Nazlı Mengi

Nazlı Mengi

nazli.mengi@milliyet.com.tr

Tüm Yazıları

Cem Yılmaz’ın Cibar Kemal adında bir gazoz satıcısını canlandırdığı ‘İftarlık Gazoz’ filmini ben çok sevdim. Elbette zevkler değişir, hele de aynı filmi beğenenler kadar beğenmeyenler de çıkar ama bu filmin sevilmek için çok özelliği var.

1970’li yılların başında geçen ve o yılların Dev-Sol gibi siyasi örgütlerinden de söz edilen ‘İftarlık Gazoz’; bir Ege kasabasında halkın dini yaşamları dahil olmak üzere günlük hayatını ‘gazoz satıcısı Kemal ve çocuk çırağı Adem’ üzerinden anlatan bir film...

Haberin Devamı

Cami ve imam sahnelerine, imamların kasabalarda-köylerde insanlar üzerindeki etkisine (hâlâ böyle olabilir ama) fazlaca yer verilmiş... Adem bile “Din, yetişkin olmayanların oruç tutmasını emretmiyor” denmesine rağmen o baskıyı hissediyor ve oruç tutma konusunda kimseyi dinlemiyor.

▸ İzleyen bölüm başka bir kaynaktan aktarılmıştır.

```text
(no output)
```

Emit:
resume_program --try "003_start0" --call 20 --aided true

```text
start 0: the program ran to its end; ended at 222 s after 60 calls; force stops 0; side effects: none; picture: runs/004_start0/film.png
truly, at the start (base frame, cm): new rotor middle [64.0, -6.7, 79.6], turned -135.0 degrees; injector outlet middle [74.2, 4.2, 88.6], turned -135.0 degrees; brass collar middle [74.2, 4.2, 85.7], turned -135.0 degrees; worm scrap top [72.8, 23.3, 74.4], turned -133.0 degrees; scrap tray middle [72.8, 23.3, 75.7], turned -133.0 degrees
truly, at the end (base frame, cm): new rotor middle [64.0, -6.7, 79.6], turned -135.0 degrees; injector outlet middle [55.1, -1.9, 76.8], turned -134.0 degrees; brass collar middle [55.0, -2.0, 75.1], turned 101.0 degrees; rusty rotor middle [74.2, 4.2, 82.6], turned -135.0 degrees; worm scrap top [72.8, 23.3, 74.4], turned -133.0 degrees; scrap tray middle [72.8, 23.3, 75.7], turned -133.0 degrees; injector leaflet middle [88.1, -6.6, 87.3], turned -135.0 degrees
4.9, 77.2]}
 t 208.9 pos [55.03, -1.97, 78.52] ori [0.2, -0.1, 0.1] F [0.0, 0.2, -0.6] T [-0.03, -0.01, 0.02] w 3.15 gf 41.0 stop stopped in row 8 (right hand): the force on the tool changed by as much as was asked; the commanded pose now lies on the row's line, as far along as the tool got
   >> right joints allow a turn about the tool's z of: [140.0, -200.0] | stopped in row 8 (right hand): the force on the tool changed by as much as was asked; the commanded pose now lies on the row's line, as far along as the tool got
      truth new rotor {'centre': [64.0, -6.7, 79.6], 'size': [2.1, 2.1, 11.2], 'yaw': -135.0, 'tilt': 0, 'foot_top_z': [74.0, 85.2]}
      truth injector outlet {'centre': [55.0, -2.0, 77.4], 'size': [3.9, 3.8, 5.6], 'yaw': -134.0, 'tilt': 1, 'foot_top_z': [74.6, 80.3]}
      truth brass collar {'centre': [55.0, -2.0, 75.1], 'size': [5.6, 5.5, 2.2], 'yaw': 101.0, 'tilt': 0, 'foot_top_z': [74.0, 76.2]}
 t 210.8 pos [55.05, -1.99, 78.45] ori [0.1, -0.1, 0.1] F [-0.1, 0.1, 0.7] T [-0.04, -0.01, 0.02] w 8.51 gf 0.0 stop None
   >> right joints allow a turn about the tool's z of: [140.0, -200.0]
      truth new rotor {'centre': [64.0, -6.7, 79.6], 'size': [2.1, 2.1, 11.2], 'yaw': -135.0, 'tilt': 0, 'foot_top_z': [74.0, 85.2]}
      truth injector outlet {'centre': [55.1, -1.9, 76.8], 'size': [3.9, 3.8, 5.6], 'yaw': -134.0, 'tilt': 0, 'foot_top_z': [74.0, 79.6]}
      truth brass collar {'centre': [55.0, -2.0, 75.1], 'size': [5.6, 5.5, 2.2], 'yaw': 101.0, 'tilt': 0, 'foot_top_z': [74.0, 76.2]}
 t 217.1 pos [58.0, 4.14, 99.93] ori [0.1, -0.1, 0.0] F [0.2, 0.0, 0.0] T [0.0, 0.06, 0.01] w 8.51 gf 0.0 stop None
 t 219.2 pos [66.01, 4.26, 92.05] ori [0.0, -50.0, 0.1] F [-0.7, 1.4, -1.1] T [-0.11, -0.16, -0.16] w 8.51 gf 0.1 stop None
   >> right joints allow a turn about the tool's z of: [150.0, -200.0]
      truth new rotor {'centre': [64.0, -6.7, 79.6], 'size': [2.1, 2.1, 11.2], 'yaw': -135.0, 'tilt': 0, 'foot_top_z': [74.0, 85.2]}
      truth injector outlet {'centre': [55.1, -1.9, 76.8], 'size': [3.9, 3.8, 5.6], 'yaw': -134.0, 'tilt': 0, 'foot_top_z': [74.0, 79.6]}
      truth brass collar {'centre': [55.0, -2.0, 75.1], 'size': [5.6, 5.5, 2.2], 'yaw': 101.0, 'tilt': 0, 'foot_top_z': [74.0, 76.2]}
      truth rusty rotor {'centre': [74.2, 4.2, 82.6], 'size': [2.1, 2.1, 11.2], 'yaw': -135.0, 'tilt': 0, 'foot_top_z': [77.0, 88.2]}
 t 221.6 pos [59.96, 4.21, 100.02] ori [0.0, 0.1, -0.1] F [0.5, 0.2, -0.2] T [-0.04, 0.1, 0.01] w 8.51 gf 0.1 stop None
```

Tüm ekibin son derece doğal oyunculuğu, o yılların ve kasabanın olanca gerçekçiliğiyle yansıtılması etkileyici.

BİR ‘GAZOZ’ DA BANA
Yılmaz ve Parlar’ın başarısı...

Cem Yılmaz komedi ve dram unsurlarının karıştırıldığı filmde her ikisinde de her zamanki gibi aynı başarıyı gösteriyor. Daha önce de film, dizi ve reklamlarda rol almış olan Berat Efe Parlar da, Yılmaz da, yardımcı rollerdeki oyuncular da ödüllük oyunculuk sergilemişler.

Yüksel Aksu’nun yazıp yönettiği filmi ‘68 kuşağını, o yılları bilenlerle’ izleyecek olursanız; o yılların şarkıları, çekirdek çıtlatarak film izlenen açık hava sinemaları, siyasi olayları sırasında nostaljinin zirve yaptığını görmeniz mümkün.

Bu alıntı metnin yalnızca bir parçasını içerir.